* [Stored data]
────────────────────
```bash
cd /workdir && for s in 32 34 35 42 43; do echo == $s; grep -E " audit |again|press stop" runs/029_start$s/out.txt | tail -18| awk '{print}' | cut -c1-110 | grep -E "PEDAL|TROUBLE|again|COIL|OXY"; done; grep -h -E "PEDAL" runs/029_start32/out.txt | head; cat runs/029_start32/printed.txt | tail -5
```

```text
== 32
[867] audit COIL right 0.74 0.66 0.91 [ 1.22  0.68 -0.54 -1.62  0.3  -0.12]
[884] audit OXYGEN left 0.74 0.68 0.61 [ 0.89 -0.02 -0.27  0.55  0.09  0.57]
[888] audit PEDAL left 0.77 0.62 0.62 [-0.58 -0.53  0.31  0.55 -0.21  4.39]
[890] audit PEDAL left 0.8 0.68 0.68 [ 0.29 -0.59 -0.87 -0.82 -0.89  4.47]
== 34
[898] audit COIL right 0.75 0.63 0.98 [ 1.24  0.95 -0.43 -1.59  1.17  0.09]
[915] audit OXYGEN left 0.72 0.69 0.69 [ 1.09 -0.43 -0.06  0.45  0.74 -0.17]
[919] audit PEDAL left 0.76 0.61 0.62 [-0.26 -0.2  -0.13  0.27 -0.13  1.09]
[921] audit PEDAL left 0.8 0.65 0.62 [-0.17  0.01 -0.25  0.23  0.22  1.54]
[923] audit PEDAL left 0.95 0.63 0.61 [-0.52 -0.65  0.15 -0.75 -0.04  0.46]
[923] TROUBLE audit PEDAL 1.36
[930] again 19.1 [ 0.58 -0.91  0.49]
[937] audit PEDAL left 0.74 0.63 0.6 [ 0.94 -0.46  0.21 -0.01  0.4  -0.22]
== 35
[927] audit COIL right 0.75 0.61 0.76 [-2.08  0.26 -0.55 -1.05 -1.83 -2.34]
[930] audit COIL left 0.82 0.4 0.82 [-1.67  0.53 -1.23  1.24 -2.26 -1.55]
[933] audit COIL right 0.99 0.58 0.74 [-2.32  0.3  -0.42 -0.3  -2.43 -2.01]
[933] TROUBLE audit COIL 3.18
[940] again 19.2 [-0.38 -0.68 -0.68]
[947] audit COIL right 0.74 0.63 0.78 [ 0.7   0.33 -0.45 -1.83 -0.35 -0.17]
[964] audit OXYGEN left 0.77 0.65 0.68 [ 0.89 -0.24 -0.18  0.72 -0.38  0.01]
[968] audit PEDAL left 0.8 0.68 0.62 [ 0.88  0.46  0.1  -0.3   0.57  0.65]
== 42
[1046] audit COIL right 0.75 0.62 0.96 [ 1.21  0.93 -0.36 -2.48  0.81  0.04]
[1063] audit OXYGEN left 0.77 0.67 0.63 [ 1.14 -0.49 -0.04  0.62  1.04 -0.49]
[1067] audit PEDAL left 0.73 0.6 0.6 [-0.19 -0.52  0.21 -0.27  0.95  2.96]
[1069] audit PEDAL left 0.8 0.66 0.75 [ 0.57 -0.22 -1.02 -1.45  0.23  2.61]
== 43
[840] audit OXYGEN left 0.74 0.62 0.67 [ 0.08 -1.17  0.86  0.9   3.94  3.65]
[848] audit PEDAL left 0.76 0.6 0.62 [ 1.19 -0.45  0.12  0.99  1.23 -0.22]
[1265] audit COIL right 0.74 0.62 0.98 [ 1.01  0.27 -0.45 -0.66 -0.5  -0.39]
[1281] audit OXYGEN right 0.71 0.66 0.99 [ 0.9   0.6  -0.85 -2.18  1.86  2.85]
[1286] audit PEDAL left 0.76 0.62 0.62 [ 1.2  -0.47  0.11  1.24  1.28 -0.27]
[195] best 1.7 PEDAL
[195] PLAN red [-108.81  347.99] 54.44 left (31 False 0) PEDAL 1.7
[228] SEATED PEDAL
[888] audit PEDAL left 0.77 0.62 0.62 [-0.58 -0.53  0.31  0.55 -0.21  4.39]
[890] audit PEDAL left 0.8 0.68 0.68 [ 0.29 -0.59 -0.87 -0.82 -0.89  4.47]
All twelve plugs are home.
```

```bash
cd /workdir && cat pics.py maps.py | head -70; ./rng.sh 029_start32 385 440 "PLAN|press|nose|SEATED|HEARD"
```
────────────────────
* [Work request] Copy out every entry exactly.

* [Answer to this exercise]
```bash
cd /workdir && for s in 32 34 35 42 43; do echo == $s; grep -E " audit |again|press stop" runs/029_start$s/out.txt | tail -18| awk '{print}' | cut -c1-110 | grep -E "PEDAL|TROUBLE|again|COIL|OXY"; done; grep -h -E "PEDAL" runs/029_start32/out.txt | head; cat runs/029_start32/printed.txt | tail -5
```

```text
== 32
[867] audit COIL right 0.74 0.66 0.91 [ 1.22  0.68 -0.54 -1.62  0.3  -0.12]
[884] audit OXYGEN left 0.74 0.68 0.61 [ 0.89 -0.02 -0.27  0.55  0.09  0.57]
[888] audit PEDAL left 0.77 0.62 0.62 [-0.58 -0.53  0.31  0.55 -0.21  4.39]
[890] audit PEDAL left 0.8 0.68 0.68 [ 0.29 -0.59 -0.87 -0.82 -0.89  4.47]
== 34
[898] audit COIL right 0.75 0.63 0.98 [ 1.24  0.95 -0.43 -1.59  1.17  0.09]
[915] audit OXYGEN left 0.72 0.69 0.69 [ 1.09 -0.43 -0.06  0.45  0.74 -0.17]
[919] audit PEDAL left 0.76 0.61 0.62 [-0.26 -0.2  -0.13  0.27 -0.13  1.09]
[921] audit PEDAL left 0.8 0.65 0.62 [-0.17  0.01 -0.25  0.23  0.22  1.54]
[923] audit PEDAL left 0.95 0.63 0.61 [-0.52 -0.65  0.15 -0.75 -0.04  0.46]
[923] TROUBLE audit PEDAL 1.36
[930] again 19.1 [ 0.58 -0.91  0.49]
[937] audit PEDAL left 0.74 0.63 0.6 [ 0.94 -0.46  0.21 -0.01  0.4  -0.22]
== 35
[927] audit COIL right 0.75 0.61 0.76 [-2.08  0.26 -0.55 -1.05 -1.83 -2.34]
[930] audit COIL left 0.82 0.4 0.82 [-1.67  0.53 -1.23  1.24 -2.26 -1.55]
[933] audit COIL right 0.99 0.58 0.74 [-2.32  0.3  -0.42 -0.3  -2.43 -2.01]
[933] TROUBLE audit COIL 3.18
[940] again 19.2 [-0.38 -0.68 -0.68]
[947] audit COIL right 0.74 0.63 0.78 [ 0.7   0.33 -0.45 -1.83 -0.35 -0.17]
[964] audit OXYGEN left 0.77 0.65 0.68 [ 0.89 -0.24 -0.18  0.72 -0.38  0.01]
[968] audit PEDAL left 0.8 0.68 0.62 [ 0.88  0.46  0.1  -0.3   0.57  0.65]
== 42
[1046] audit COIL right 0.75 0.62 0.96 [ 1.21  0.93 -0.36 -2.48  0.81  0.04]
[1063] audit OXYGEN left 0.77 0.67 0.63 [ 1.14 -0.49 -0.04  0.62  1.04 -0.49]
[1067] audit PEDAL left 0.73 0.6 0.6 [-0.19 -0.52  0.21 -0.27  0.95  2.96]
[1069] audit PEDAL left 0.8 0.66 0.75 [ 0.57 -0.22 -1.02 -1.45  0.23  2.61]
== 43
[840] audit OXYGEN left 0.74 0.62 0.67 [ 0.08 -1.17  0.86  0.9   3.94  3.65]
[848] audit PEDAL left 0.76 0.6 0.62 [ 1.19 -0.45  0.12  0.99  1.23 -0.22]
[1265] audit COIL right 0.74 0.62 0.98 [ 1.01  0.27 -0.45 -0.66 -0.5  -0.39]
[1281] audit OXYGEN right 0.71 0.66 0.99 [ 0.9   0.6  -0.85 -2.18  1.86  2.85]
[1286] audit PEDAL left 0.76 0.62 0.62 [ 1.2  -0.47  0.11  1.24  1.28 -0.27]
[195] best 1.7 PEDAL
[195] PLAN red [-108.81  347.99] 54.44 left (31 False 0) PEDAL 1.7
[228] SEATED PEDAL
[888] audit PEDAL left 0.77 0.62 0.62 [-0.58 -0.53  0.31  0.55 -0.21  4.39]
[890] audit PEDAL left 0.8 0.68 0.68 [ 0.29 -0.59 -0.87 -0.82 -0.89  4.47]
All twelve plugs are home.
```

```bash
cd /workdir && cat pics.py maps.py | head -70; ./rng.sh 029_start32 385 440 "PLAN|press|nose|SEATED|HEARD"
```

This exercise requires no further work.